Mmm...this looks perfect. How did you know? When I'm home alone I make a huge pot of some favorite vegetable and find one little "something else" (a few little pieces of sausage or half of a left over chicken breast). I'm trying this.

posted by Joanne on 2006-10-23 11:27:41

I love kale. I usually mix it with mashed potatoes to make colcannon. I think I might try your recipe sometime this week since the weather just suddenly turned cold on us (a little earlier than usual). A little chopped sausage might make it even more hearty. :)
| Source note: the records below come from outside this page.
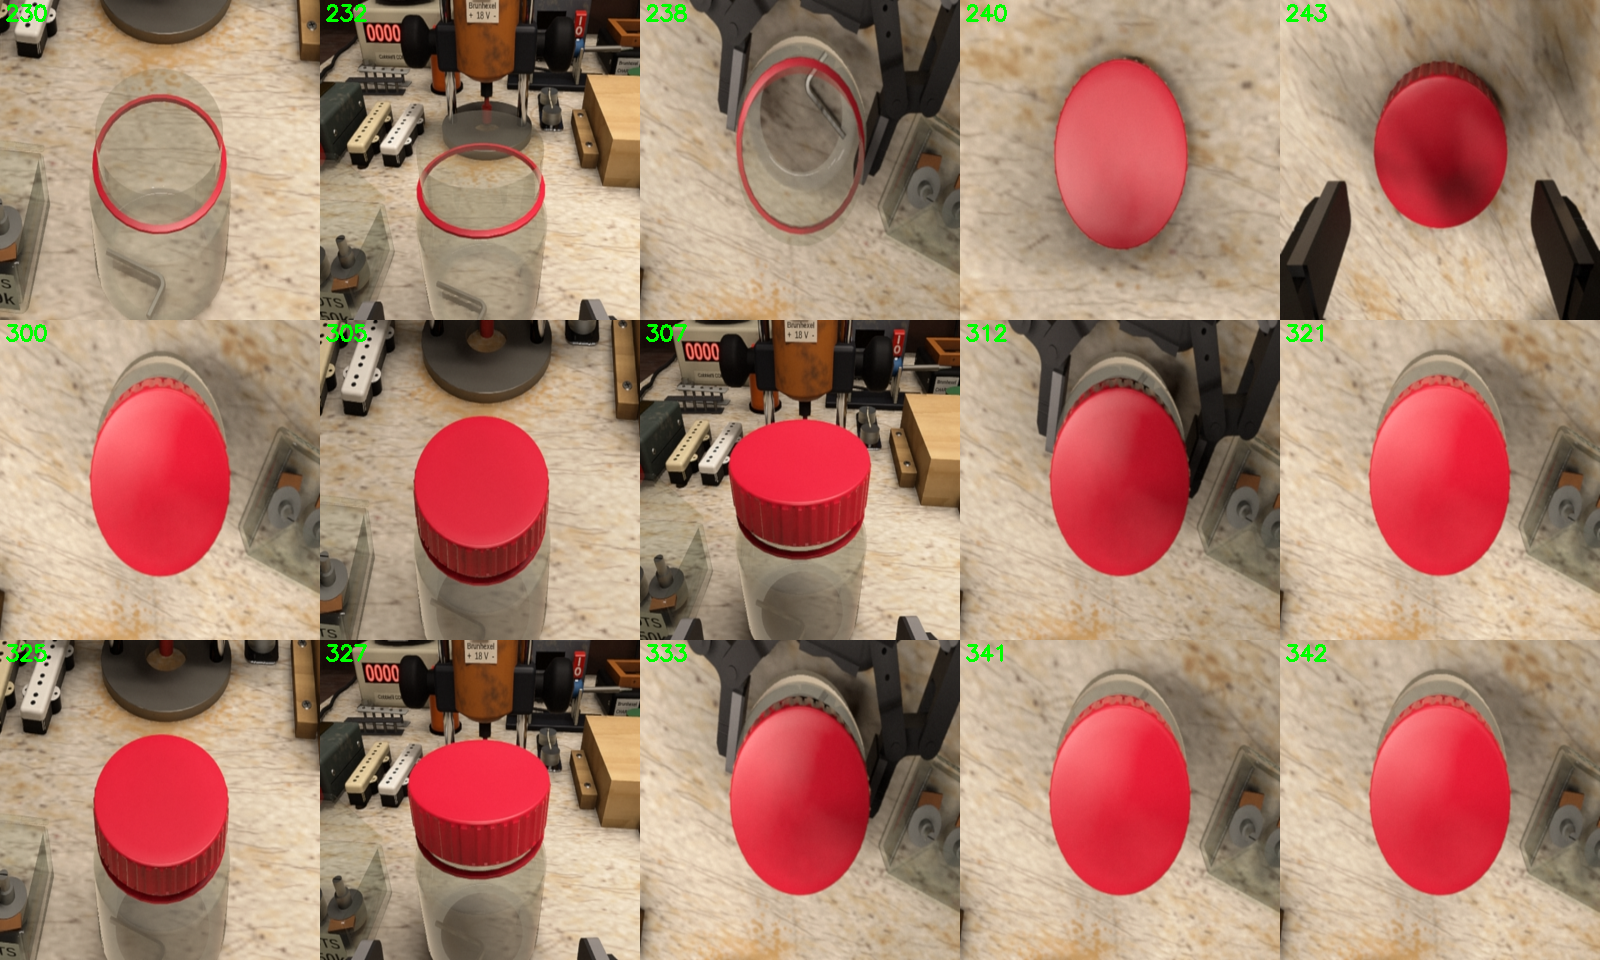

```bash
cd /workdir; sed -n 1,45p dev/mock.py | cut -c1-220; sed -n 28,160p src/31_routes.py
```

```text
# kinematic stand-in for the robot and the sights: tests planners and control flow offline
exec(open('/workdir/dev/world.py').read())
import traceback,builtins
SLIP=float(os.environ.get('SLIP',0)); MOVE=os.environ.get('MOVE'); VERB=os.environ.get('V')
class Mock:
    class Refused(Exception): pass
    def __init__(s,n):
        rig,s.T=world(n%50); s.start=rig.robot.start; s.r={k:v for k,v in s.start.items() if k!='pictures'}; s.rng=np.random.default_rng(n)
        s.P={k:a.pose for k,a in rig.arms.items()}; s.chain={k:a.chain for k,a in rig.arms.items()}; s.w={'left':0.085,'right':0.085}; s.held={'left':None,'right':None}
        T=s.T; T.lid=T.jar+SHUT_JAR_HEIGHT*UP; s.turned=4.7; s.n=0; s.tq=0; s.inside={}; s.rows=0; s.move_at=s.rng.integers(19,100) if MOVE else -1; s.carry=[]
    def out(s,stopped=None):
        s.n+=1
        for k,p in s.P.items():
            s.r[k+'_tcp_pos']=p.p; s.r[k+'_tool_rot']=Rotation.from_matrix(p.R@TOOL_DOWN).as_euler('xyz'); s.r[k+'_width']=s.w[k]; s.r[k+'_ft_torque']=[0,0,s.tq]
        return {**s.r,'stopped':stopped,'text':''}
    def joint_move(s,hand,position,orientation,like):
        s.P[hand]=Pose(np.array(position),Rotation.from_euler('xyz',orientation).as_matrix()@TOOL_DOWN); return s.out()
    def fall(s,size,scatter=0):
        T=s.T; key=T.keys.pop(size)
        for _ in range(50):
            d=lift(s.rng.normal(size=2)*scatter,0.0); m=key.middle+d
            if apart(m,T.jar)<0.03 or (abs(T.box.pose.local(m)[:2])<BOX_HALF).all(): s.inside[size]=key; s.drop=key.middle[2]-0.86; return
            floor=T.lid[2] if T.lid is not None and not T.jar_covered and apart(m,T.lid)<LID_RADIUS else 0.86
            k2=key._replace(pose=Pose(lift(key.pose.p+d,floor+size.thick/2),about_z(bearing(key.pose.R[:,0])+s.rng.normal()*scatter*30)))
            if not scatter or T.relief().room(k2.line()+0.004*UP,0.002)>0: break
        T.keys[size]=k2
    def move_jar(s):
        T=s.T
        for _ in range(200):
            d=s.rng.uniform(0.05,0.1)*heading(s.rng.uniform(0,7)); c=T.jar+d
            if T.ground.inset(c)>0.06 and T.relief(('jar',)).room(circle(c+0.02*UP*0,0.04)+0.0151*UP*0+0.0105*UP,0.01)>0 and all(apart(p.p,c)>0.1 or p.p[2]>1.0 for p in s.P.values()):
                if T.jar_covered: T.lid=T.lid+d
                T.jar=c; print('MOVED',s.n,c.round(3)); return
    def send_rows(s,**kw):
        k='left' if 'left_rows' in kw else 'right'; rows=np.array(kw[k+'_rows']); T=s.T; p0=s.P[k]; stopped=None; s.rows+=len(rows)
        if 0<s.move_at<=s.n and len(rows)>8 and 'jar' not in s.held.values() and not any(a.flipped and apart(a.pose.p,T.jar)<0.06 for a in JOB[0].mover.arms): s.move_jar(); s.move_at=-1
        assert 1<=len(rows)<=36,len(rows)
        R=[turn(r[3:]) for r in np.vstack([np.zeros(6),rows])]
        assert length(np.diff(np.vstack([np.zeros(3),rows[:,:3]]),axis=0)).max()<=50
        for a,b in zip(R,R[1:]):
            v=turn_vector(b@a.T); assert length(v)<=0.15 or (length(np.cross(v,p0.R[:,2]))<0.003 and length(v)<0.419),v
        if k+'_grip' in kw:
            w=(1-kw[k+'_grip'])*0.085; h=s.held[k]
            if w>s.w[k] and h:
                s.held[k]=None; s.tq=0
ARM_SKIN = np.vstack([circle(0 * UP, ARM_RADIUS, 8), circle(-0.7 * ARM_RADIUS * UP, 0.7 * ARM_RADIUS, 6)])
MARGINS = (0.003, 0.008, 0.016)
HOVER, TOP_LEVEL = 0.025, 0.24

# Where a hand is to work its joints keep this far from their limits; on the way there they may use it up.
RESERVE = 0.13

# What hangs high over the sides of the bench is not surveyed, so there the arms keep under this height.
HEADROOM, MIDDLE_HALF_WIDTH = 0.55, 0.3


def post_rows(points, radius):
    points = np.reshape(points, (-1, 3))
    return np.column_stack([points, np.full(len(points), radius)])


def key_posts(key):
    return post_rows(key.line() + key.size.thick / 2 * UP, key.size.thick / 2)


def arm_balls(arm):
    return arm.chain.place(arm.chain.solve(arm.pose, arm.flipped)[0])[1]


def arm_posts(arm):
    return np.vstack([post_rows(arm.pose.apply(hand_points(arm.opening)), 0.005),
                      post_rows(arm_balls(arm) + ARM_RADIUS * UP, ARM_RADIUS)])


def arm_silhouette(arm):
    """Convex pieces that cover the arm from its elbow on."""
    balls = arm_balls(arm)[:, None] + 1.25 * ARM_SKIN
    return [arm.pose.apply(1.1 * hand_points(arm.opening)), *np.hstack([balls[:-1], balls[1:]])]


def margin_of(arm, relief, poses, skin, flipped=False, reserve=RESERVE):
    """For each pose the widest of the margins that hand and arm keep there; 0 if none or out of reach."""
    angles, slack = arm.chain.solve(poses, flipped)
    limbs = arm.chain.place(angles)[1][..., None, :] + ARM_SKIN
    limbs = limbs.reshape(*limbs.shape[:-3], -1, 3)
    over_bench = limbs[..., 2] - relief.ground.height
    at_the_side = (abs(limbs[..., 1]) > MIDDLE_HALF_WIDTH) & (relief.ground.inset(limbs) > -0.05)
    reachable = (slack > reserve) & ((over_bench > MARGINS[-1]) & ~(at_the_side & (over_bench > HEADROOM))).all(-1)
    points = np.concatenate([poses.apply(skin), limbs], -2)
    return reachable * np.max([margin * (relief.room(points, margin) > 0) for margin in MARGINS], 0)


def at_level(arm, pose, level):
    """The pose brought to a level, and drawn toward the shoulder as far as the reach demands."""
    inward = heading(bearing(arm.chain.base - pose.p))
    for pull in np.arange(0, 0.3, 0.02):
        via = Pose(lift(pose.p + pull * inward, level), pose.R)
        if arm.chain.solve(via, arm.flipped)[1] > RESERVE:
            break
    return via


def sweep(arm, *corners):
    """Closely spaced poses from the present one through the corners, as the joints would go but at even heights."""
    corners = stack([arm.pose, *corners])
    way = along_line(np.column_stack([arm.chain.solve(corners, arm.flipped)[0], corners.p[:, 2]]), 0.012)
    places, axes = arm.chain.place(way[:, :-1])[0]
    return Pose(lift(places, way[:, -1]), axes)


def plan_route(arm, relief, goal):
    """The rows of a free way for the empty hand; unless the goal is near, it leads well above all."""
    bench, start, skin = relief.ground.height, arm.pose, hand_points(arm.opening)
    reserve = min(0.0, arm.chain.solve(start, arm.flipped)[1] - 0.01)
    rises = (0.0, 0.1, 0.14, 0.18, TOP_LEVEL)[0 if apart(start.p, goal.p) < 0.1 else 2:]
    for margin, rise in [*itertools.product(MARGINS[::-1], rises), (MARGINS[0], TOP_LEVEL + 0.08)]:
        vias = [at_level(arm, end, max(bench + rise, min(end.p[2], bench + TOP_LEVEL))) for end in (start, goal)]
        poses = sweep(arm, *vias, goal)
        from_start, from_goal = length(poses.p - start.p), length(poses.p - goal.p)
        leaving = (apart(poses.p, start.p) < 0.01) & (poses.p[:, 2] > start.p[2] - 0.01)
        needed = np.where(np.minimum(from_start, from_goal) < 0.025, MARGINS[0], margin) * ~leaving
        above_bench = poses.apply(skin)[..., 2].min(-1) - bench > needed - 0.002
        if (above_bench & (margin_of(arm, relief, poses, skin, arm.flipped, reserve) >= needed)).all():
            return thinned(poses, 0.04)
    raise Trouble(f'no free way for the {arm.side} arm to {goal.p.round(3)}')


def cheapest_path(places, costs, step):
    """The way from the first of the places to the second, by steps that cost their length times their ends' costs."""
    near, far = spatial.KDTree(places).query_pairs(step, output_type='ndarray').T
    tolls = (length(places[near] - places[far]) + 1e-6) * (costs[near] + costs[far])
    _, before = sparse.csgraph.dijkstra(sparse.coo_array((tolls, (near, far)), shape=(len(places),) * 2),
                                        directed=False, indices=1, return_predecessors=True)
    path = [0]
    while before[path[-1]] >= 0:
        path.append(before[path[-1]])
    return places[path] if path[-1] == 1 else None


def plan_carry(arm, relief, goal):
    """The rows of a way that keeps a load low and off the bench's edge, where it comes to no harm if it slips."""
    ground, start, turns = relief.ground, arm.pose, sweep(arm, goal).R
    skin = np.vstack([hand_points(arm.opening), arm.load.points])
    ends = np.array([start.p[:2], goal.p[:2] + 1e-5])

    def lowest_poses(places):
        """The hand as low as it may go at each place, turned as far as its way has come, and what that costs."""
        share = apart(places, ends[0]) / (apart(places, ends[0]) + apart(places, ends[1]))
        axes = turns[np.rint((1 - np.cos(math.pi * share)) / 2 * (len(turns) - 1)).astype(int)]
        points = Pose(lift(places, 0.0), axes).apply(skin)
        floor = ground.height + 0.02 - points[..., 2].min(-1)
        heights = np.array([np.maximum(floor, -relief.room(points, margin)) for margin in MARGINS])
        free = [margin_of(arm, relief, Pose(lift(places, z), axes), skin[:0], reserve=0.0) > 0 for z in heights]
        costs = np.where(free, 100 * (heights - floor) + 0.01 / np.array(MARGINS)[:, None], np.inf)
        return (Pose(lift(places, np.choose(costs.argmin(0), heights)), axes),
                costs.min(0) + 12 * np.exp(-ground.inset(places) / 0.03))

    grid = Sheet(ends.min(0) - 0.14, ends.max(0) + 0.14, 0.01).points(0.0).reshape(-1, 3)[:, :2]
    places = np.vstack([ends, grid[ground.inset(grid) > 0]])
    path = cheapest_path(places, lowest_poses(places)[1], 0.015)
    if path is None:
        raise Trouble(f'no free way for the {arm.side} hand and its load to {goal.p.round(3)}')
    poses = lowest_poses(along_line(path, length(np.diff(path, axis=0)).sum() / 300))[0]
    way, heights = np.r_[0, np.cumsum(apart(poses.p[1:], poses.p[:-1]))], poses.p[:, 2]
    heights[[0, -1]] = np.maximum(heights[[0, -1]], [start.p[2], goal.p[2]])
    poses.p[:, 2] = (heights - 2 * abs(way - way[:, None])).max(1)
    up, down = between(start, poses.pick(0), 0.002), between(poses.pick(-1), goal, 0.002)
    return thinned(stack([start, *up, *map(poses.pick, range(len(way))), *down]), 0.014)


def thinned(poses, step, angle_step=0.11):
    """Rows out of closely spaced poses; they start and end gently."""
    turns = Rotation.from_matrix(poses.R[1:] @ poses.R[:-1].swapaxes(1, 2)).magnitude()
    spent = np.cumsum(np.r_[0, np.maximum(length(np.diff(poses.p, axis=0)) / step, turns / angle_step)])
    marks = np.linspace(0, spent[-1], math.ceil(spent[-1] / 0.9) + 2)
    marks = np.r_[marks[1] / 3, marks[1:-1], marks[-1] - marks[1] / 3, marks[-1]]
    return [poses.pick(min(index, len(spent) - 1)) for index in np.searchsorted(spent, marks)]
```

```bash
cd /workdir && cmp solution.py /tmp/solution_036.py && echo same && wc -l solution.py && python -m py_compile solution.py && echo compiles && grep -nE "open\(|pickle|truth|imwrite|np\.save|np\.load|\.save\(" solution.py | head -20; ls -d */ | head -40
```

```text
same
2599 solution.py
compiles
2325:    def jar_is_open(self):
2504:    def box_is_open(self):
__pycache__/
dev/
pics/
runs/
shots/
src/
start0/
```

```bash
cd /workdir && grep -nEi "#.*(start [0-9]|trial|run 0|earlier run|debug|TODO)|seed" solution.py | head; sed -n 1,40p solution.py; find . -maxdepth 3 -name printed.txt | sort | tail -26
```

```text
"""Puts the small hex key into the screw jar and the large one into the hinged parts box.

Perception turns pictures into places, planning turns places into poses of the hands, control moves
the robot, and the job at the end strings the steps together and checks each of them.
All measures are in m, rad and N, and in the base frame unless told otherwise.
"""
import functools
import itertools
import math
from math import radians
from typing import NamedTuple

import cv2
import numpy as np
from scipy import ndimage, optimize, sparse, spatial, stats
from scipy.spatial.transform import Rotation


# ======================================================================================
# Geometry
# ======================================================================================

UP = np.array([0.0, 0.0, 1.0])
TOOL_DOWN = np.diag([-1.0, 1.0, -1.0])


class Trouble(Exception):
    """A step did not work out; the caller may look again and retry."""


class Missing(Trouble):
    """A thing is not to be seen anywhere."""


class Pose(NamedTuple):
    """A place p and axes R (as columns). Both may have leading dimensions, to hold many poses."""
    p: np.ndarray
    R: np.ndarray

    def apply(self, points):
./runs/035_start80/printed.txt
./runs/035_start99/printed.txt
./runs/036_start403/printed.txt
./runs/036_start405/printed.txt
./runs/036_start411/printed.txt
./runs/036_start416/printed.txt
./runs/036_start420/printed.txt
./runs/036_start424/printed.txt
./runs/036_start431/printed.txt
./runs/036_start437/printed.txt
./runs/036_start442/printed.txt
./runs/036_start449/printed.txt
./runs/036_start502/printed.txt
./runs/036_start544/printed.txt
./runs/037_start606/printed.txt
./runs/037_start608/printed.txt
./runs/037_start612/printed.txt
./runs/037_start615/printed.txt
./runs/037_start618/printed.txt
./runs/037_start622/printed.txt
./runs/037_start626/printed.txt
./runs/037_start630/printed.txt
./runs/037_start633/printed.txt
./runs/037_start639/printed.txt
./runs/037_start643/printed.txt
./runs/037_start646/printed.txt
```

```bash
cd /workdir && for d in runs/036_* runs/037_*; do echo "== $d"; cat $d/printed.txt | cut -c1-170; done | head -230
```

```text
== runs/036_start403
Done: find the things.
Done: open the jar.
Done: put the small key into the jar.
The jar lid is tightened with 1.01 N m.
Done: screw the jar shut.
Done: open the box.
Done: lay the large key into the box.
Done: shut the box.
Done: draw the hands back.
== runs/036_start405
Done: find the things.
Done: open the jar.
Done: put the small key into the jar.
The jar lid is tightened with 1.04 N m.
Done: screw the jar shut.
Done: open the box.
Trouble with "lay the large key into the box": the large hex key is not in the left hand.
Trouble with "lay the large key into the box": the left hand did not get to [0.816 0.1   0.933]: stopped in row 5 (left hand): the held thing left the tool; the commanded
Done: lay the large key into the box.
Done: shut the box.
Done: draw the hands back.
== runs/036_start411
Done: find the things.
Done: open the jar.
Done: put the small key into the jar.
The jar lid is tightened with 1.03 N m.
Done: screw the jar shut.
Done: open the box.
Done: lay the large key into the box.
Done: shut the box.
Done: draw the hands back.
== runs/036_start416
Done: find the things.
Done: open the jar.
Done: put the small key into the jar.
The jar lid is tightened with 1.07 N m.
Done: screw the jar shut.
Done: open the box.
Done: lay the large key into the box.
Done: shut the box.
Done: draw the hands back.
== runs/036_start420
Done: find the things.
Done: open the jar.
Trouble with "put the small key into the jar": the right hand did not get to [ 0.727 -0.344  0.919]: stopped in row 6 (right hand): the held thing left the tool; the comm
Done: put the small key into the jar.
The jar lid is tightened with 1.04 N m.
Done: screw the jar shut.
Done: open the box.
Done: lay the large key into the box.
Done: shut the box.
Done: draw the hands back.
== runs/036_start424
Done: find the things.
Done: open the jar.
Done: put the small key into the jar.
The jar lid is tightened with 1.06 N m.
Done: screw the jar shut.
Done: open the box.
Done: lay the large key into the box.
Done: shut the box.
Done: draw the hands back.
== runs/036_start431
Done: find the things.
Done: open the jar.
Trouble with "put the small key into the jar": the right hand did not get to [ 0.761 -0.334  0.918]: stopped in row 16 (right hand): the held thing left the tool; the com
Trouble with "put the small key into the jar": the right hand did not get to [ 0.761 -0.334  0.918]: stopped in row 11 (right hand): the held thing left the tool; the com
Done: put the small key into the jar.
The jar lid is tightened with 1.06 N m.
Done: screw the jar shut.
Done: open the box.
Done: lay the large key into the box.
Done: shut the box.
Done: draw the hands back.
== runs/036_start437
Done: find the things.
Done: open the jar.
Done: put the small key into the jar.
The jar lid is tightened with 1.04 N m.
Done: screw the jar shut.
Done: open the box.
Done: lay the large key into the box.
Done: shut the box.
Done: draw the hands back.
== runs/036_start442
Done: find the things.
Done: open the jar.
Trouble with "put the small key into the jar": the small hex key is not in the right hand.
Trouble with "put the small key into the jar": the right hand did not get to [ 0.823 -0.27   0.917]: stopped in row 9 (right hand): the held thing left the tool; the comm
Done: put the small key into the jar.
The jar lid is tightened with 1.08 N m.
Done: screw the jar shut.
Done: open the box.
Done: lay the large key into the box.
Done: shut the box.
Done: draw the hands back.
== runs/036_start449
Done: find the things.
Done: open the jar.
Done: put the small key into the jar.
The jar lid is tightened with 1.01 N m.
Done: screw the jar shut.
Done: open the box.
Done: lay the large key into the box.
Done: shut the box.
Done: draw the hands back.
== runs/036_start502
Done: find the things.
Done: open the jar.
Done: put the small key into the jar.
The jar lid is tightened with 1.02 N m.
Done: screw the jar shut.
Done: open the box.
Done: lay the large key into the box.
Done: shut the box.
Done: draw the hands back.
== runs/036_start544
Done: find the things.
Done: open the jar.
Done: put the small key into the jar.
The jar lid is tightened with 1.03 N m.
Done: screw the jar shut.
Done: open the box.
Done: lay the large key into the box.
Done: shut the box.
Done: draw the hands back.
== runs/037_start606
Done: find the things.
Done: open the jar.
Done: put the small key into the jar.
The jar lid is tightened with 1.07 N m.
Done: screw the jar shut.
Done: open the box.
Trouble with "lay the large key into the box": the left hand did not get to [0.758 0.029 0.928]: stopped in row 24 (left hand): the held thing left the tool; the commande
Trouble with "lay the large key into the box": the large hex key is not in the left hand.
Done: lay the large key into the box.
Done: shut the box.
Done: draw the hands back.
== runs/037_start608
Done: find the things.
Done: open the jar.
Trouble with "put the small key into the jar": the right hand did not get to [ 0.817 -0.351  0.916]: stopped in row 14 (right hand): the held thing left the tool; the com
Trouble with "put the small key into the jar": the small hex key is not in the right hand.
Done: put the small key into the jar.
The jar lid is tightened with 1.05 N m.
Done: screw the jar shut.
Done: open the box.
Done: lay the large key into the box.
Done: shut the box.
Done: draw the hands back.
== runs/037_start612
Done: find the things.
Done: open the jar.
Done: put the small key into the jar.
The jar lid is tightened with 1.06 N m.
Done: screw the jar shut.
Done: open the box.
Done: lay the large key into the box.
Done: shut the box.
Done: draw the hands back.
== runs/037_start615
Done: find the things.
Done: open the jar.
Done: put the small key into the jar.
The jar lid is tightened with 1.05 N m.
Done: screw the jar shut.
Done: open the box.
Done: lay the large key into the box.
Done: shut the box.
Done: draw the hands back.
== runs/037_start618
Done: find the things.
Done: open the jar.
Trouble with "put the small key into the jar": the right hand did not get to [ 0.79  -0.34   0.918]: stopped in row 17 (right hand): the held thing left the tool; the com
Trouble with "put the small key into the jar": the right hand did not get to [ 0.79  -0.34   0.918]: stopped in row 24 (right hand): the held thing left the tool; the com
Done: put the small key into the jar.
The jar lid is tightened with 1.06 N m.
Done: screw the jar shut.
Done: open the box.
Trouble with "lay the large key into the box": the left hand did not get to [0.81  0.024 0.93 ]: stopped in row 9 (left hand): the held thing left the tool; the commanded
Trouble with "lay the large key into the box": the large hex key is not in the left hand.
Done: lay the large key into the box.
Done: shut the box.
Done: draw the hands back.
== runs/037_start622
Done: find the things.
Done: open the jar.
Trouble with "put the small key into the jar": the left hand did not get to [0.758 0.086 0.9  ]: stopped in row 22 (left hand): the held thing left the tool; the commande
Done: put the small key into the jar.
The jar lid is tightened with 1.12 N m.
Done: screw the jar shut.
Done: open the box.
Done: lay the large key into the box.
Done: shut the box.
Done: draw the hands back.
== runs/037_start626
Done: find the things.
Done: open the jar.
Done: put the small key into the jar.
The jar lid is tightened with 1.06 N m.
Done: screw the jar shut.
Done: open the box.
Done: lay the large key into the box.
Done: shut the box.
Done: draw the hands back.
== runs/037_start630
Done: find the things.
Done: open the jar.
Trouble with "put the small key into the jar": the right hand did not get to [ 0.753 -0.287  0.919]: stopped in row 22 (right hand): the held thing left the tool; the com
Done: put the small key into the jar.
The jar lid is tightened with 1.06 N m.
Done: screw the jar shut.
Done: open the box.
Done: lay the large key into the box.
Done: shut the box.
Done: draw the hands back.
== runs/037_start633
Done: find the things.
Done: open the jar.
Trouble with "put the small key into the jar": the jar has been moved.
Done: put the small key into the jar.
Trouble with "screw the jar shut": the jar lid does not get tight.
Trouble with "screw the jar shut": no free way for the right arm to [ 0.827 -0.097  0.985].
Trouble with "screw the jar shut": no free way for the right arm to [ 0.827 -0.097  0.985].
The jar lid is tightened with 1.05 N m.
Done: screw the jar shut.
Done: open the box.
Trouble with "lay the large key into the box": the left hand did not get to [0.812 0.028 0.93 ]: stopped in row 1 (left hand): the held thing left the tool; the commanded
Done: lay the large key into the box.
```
Brussel sprouts are definitely something I wind up having to eat alone. Everyone I know utterly hates them. I like to cut them up and make something akin to a green bean casserole with them.

posted by verily on 2006-10-23 12:09:17

Verily, I like the sausage idea.

I have to eat brussel sprouts alone too. I like them roasted with garlic and olive oil.

Check out this brussel sprout recipe from The Little Owl chef from Martha's show last week:
http://www.marthastewart.com/page.jhtml?type=content&id=recipe4880138&layout=martha

I don't know if I have the energy to peel leaves off brussel sprouts for a crowd that probably won't like them, but a variation on this recipe could be another great dinner for one.

posted by Chris on 2006-10-23 12:16:22

Mmmm.. brussel sprouts.

I always end up having to eat mine alone as well, but I do mine in a faux asian/stirfry way.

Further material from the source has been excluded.